İnsanın varoluş amacı ilahi sevgiye kanal olmaktır.
Bunun gerçekleşmesi, hayat yolculuğunda insanın tamamlayıcı anlayışa kavuşmasına bağlıdır. Ancak insan, tam değil, hamdır, noksandır.
O yüzden hamlıktan kurtulması, tamamlanma, tam olma, kemal olma yolculuğuna çıkması amaçlanmıştır.
Hayat yolculuğunda samimiyet, sevginin ürünüdür. Sevgi ise hakiki imanın temelidir, esasıdır.
Sevgi, ruhtan beslenir. Hayatı tamamlar ve zenginleştirir.
Nefretse egodan beslenir. Hayatı böler ve ritmini bozar.
Sevgi, yaşamın melodileriyle barış bulur.
Nefretse, yaşattığı mağduriyetin darbeleriyle huzursuzlaşır.
Bilinmelidir ki, insanın varoluş amacı, bencillik değildir. Amaç, bencillik olduğunda, sonuç hezimet olacaktır.
Maksadı bencillik olan insan, samimiyetini yitirir, kendini herkesin ve her şeyin önüne geçirdiğinden hakikati bitirir.
Hayat yolculuğunda aslolan samimiyettir. Hakikatin IŞIĞI samimiyet seferine çıkmayanlara bağışlanmaz.

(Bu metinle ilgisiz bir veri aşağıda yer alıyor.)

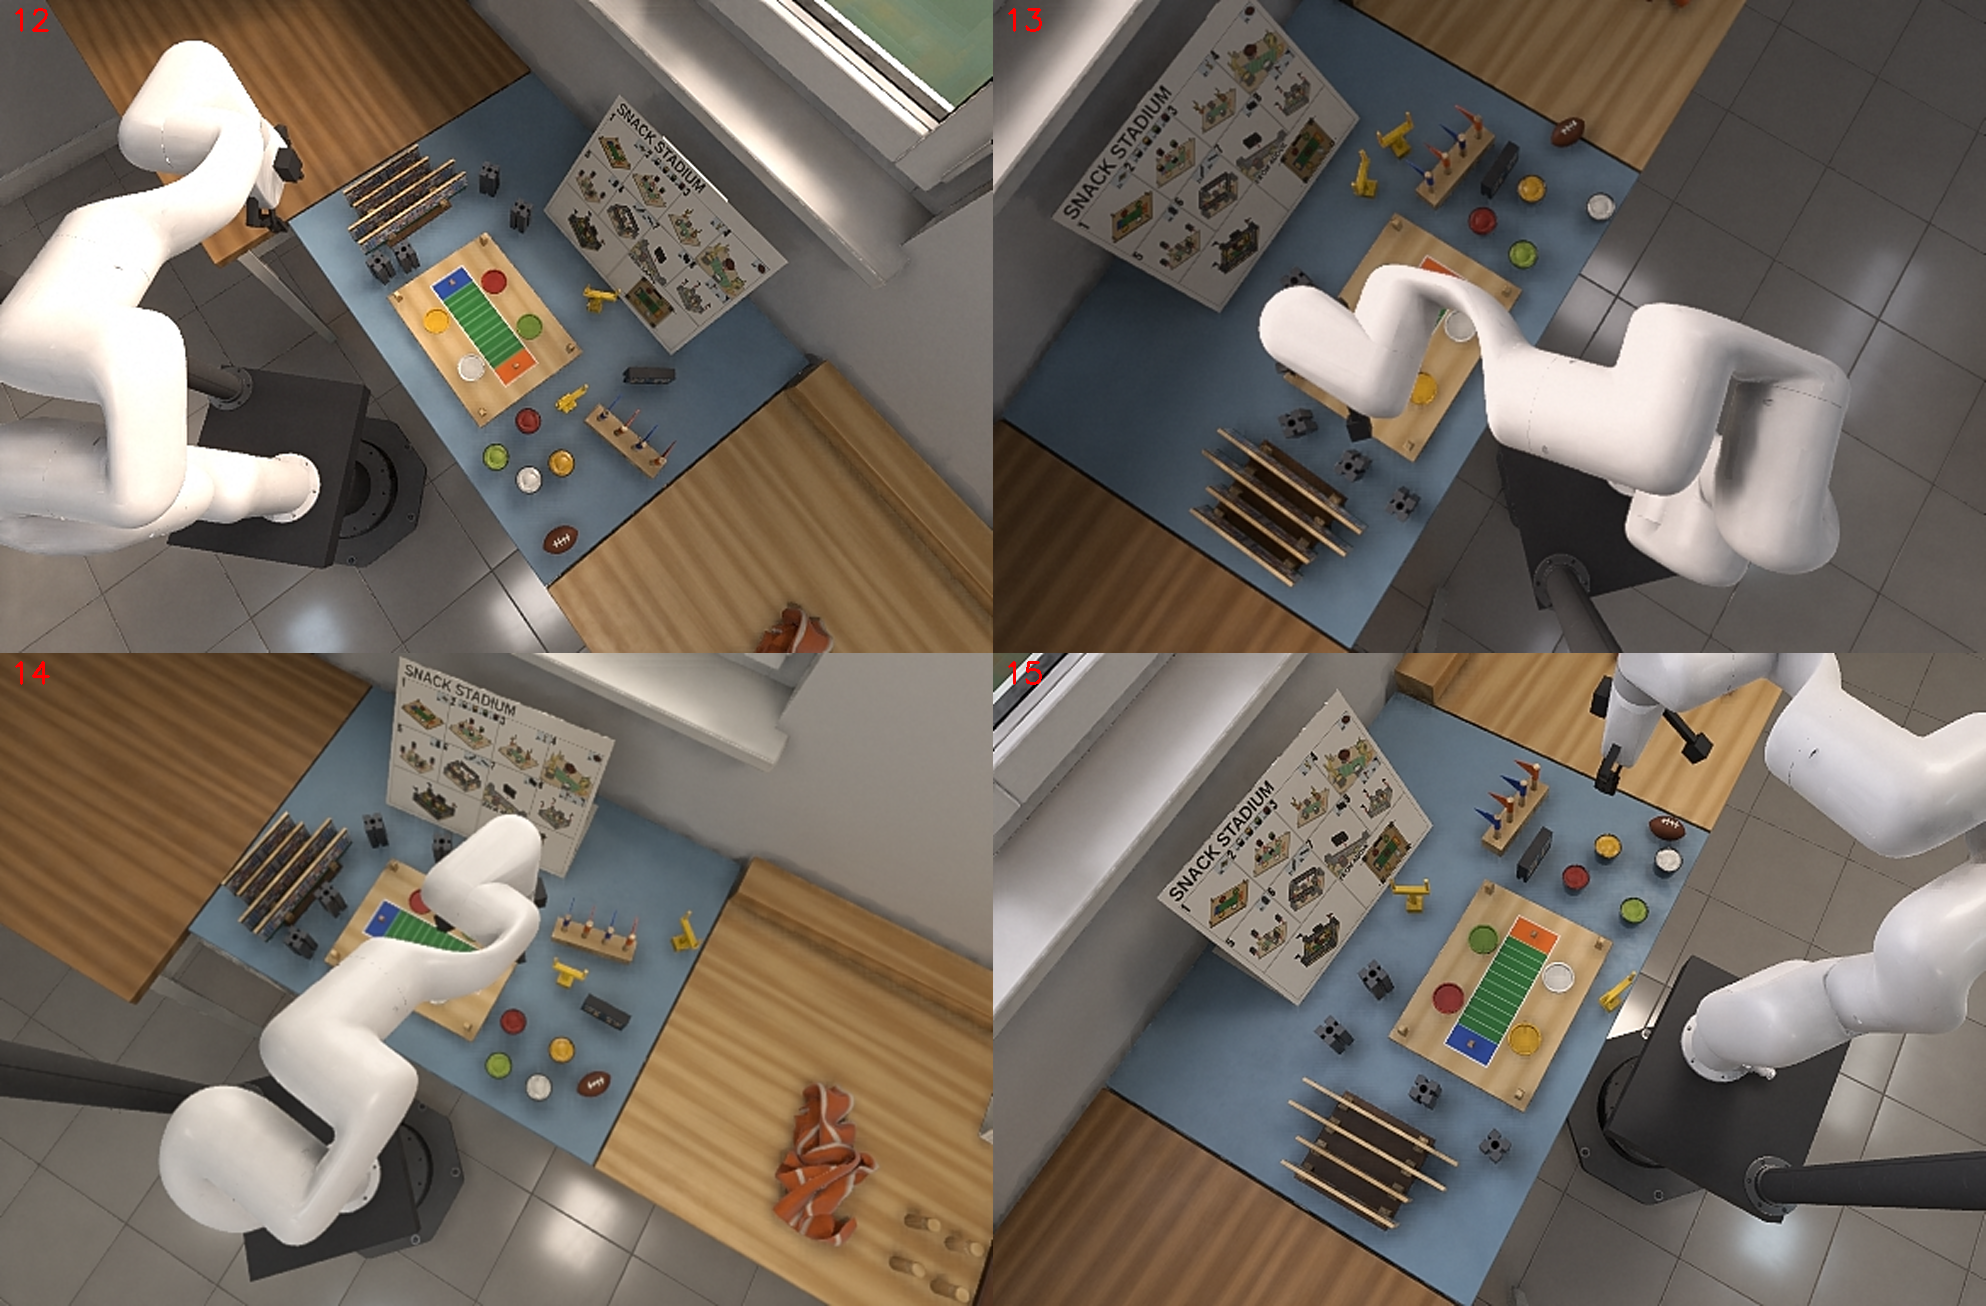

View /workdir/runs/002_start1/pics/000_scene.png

Bencilliğin arka planında tahakküm hırsı yatar: Merkezde, ben / ego vardır: İnsanın eşyayı, dünyayı, hatta insanları, başkalarını yenme, tahakkümü altına alma arzusu yatar. Ve bu hükmü icra etmeye gayret eder.
O yüzden tahakküm hırsı, insanın samimiyetini yok eder.
O yüzden yaşanabilir bir dünya inşa edemez tahakküm hırsıyla çabalayıp duran insanlar…
Oysa varoluşun amacı ve kaygısı, ilahi sevgiye kanal olmak için hakikatin arayışına çıkmaktır.
Bu arayış için sürekli sefer hâlinde olmaktır: Sadece ben ve önce ben diyen ego ile bu sefere çıkmak zordur.
O yüzden benini, nefsini yenebilen; başkalarının çıkarlarını da kendi çıkarları gibi düşünen; başkalarını, başkalarının iyiliğini, hayrını, güzelliğini düşünen insanların işidir bu sefer.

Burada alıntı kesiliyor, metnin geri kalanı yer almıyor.